День полон шорохов трав, синей нежности, воспоминаний. Вдруг защемило сердце - не хочет председатель колхоза ехать в станицу, любо ему с Игнатом в революционную даль смотреть. Но час все-таки наступил. Всадники пожали руки и разъехались.
Михей Васильевич много читал. Иногда - путешествия, фантастику, уносясь от действительности в прошлое, необычное или несбыточное. Но чаще - Льва Толстого и Максима Горького, наиболее близких ему писателей. В "Войне и мире" он любовно перечитывал:
"Эсаул Ловайский - третий, также в бурке и папахе, был длинный, плоский, как доска, белолицый, белокурый человек с узкими светлыми глазками и спокойно-самодовольным выражением и в лице и в посадке. Хотя и нельзя было сказать, в чем состояла особенность лошади и седока, но при первом взгляде на эсаула и Денисова видно было, что Денисову и мокро, и неловко, что Денисов человек, который сел на лошадь; тогда как, глядя на эсаула, видно было, что ему так же удобно и покойно, как и всегда, и что он не человек, который сел на лошадь, а человек, составляющий вместе с лошадью одно, увеличенное двойною силою, существо".
Михей Васильевич поражался гению Горького, который, не будучи казаком, как и Лев Толстой, сказал всю - от ногтей до волос - правду о казаках. В один и тот же день Алеша Пешков видел, как пели казаки - и это были полубоги, спустившиеся на нищую землю в золотых доспехах, и как вечером они столкнули с обрыва над Волгой изнасилованную ими женщину, представ как чудовища зла, - и обе правды были справедливы, истинны.
В серый блокнот из планшета Коршака выписал слова Николая Васильевича Гоголя, обожаемого за "Тараса Бульбу".

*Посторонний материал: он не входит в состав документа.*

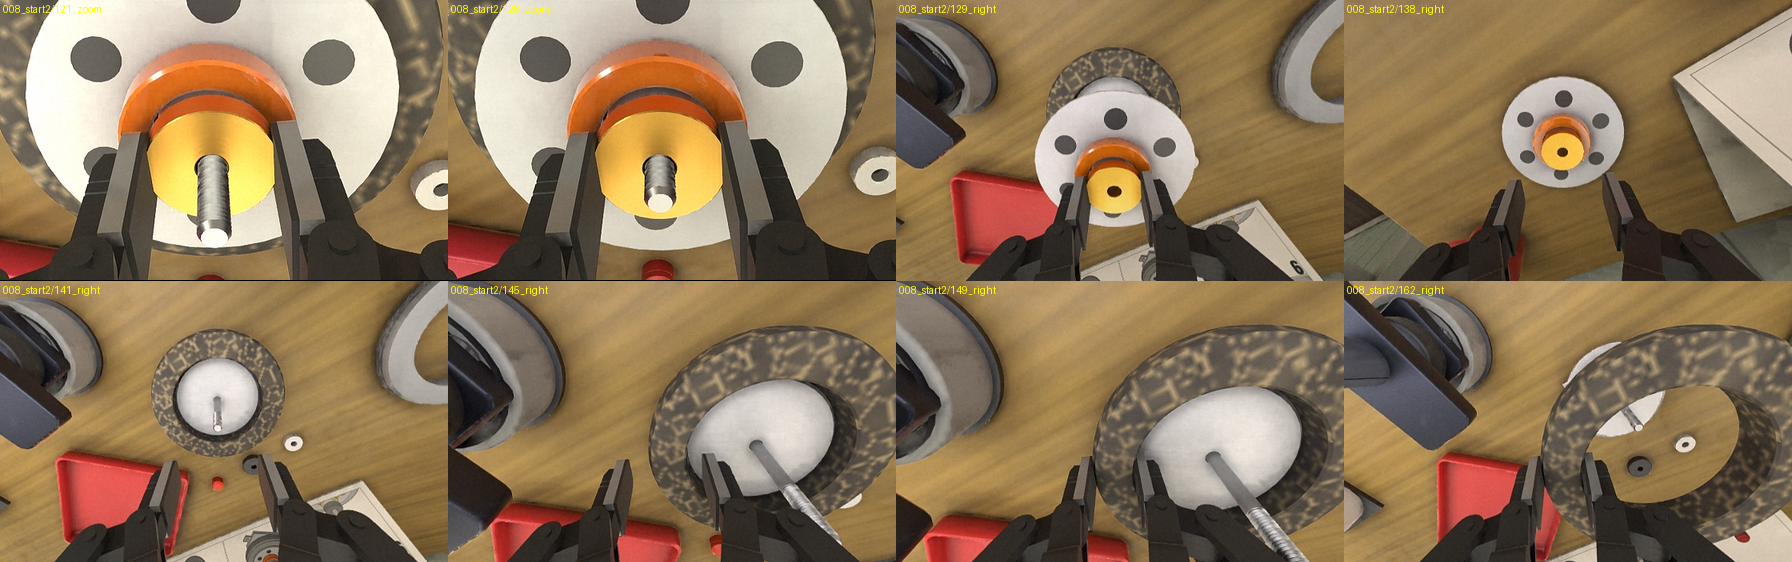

"Один татарский наезд разрушал весь труд земледельца: луга и нивы были вытаптываемы конями и выжигаемы, легкие жилища сносимы до основания, обитатели разгоняемы или угоняемы в плен вместе со скотом. Это была земля страха, и потому в ней мог образоваться только народ вонственный, сильный своим соединением, народ отчаянный, которого вся жизнь была бы повита и взлелеяна войною. И вот выходцы вольные и невольные, бездомные, те, которым нечего было терять, которым жизнь - копейка, которых буйная воля не могла терпеть законов и власти, которым везде грозила виселица, расположились и выбрали самое опасное место в виду азиатских завоевателей - татар и турков. Эта толпа, разросшись и увеличившись, составила целый народ, набросивший свой характер и, можно сказать, колорит на всю Украину, сделавший чудо - превративший мирные славянские поколения в воинственные, известный под именем Козаков, народ, составляющий одно из замечательных явлений европейской истории, которое, может быть, одно сдержало это опустошительное разлитие двух магометанских народов, грозивших поглотить Европу".